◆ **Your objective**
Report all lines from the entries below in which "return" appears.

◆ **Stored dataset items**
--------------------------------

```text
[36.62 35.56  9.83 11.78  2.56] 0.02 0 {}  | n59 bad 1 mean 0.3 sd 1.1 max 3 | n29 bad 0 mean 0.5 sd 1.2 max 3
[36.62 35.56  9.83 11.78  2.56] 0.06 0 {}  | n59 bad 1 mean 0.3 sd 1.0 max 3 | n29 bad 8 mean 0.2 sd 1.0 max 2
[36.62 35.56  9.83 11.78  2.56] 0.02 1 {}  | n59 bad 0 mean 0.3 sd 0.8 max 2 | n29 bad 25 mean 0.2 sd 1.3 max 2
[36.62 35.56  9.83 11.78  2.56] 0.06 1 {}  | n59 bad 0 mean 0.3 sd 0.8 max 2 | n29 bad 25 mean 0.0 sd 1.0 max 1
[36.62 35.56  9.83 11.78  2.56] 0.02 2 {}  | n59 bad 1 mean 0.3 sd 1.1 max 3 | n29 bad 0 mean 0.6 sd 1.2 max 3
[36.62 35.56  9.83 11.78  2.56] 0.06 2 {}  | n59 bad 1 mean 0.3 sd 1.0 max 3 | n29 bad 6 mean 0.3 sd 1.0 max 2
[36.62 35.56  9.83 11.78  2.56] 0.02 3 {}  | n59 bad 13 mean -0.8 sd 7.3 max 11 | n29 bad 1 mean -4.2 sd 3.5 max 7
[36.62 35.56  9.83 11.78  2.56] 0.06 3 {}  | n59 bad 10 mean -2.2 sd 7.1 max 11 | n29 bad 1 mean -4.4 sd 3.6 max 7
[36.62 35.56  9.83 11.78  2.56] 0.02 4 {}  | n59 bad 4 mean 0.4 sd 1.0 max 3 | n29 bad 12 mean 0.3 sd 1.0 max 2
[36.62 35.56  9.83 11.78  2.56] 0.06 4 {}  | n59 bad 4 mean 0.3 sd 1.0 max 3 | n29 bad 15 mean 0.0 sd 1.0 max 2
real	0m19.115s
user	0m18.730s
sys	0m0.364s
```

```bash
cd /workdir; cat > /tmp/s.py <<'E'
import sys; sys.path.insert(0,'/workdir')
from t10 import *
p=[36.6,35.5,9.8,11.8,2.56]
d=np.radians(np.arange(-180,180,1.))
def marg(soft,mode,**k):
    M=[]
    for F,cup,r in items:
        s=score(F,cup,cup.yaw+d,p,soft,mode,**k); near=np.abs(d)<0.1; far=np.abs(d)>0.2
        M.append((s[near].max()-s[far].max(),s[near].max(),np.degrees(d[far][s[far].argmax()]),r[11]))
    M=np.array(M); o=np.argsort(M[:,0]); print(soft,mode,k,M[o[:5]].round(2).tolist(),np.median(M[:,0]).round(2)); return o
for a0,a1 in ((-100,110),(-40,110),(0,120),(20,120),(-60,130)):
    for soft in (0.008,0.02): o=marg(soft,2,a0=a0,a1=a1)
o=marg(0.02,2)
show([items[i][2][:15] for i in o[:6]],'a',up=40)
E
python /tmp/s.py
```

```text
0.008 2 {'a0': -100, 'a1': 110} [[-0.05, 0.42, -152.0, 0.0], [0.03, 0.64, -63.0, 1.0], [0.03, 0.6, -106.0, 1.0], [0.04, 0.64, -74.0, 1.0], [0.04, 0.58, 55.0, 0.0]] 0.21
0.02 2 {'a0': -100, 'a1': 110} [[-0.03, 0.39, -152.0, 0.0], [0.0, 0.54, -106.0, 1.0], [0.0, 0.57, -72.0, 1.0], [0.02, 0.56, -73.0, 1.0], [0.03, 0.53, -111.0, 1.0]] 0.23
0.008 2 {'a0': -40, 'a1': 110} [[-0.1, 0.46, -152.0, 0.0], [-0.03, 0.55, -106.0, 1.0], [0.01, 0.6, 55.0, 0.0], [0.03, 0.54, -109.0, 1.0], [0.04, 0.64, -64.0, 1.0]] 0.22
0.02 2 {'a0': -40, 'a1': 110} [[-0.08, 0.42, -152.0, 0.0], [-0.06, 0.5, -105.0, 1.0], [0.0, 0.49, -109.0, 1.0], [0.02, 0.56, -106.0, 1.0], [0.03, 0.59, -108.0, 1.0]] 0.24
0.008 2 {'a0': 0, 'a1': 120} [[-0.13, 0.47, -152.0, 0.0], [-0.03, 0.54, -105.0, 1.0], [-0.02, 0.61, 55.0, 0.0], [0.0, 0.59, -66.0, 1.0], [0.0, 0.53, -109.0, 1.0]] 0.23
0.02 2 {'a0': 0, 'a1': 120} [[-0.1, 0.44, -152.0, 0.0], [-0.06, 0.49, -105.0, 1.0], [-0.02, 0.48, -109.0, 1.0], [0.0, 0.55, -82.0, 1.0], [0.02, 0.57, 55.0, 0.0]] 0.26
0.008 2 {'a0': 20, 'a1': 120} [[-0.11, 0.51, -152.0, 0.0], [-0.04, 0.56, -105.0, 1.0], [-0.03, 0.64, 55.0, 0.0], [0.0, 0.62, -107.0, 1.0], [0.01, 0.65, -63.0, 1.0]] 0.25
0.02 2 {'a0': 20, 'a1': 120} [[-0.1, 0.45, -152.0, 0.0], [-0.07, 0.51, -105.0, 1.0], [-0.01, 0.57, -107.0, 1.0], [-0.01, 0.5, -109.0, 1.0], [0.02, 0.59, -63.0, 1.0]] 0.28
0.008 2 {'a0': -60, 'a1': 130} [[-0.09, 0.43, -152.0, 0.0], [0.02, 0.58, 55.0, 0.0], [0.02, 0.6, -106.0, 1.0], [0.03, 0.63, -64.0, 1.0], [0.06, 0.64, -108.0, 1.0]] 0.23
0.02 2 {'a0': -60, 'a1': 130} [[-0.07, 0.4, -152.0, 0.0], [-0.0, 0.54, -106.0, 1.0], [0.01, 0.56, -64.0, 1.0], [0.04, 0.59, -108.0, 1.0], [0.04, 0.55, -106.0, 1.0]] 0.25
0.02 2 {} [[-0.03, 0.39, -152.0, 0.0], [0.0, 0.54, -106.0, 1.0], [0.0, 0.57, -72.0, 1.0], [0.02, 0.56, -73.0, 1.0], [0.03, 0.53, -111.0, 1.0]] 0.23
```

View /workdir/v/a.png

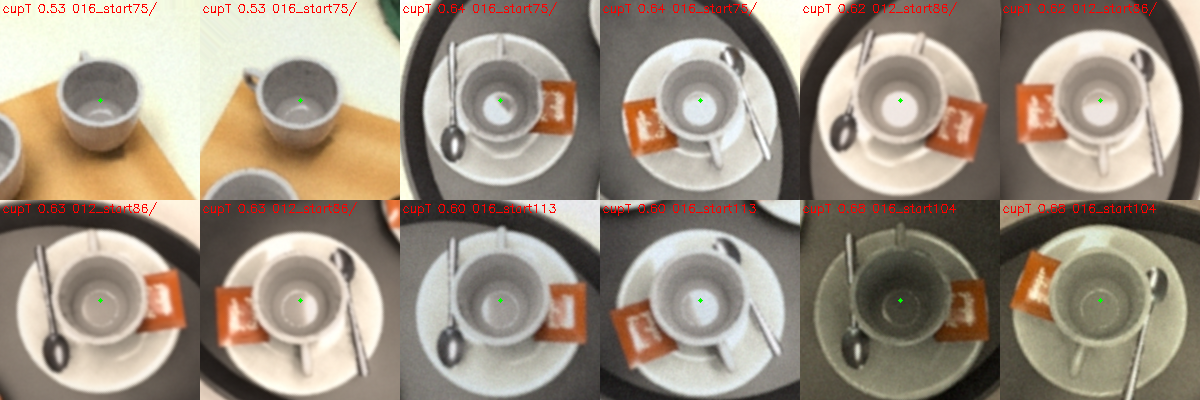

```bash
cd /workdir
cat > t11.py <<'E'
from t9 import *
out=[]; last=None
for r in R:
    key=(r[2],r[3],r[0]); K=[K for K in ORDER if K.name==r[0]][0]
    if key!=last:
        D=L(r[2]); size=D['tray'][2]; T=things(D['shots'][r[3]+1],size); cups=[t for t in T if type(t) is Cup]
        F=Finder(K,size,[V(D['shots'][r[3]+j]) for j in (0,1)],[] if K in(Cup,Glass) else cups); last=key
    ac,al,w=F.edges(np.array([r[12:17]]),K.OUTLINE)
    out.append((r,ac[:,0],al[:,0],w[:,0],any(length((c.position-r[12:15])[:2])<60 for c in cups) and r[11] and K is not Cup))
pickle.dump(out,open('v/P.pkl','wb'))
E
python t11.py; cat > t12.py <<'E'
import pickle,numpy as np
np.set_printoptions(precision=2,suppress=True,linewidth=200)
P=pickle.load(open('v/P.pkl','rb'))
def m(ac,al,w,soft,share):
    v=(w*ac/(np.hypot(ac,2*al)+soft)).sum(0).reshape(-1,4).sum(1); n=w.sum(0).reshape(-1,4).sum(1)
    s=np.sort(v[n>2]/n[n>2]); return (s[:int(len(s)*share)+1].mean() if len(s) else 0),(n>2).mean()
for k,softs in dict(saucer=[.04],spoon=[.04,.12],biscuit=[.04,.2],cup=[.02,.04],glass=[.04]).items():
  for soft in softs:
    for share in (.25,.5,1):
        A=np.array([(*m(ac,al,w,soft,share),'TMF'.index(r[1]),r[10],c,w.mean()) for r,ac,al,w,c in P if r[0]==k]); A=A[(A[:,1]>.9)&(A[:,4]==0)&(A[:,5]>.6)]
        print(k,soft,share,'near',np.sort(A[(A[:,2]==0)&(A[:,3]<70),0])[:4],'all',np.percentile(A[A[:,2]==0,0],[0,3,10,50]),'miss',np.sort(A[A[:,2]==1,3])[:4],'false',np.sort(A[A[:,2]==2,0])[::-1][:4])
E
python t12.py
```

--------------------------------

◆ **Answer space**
    M=np.array(M); o=np.argsort(M[:,0]); print(soft,mode,k,M[o[:5]].round(2).tolist(),np.median(M[:,0]).round(2)); return o
    s=np.sort(v[n>2]/n[n>2]); return (s[:int(len(s)*share)+1].mean() if len(s) else 0),(n>2).mean()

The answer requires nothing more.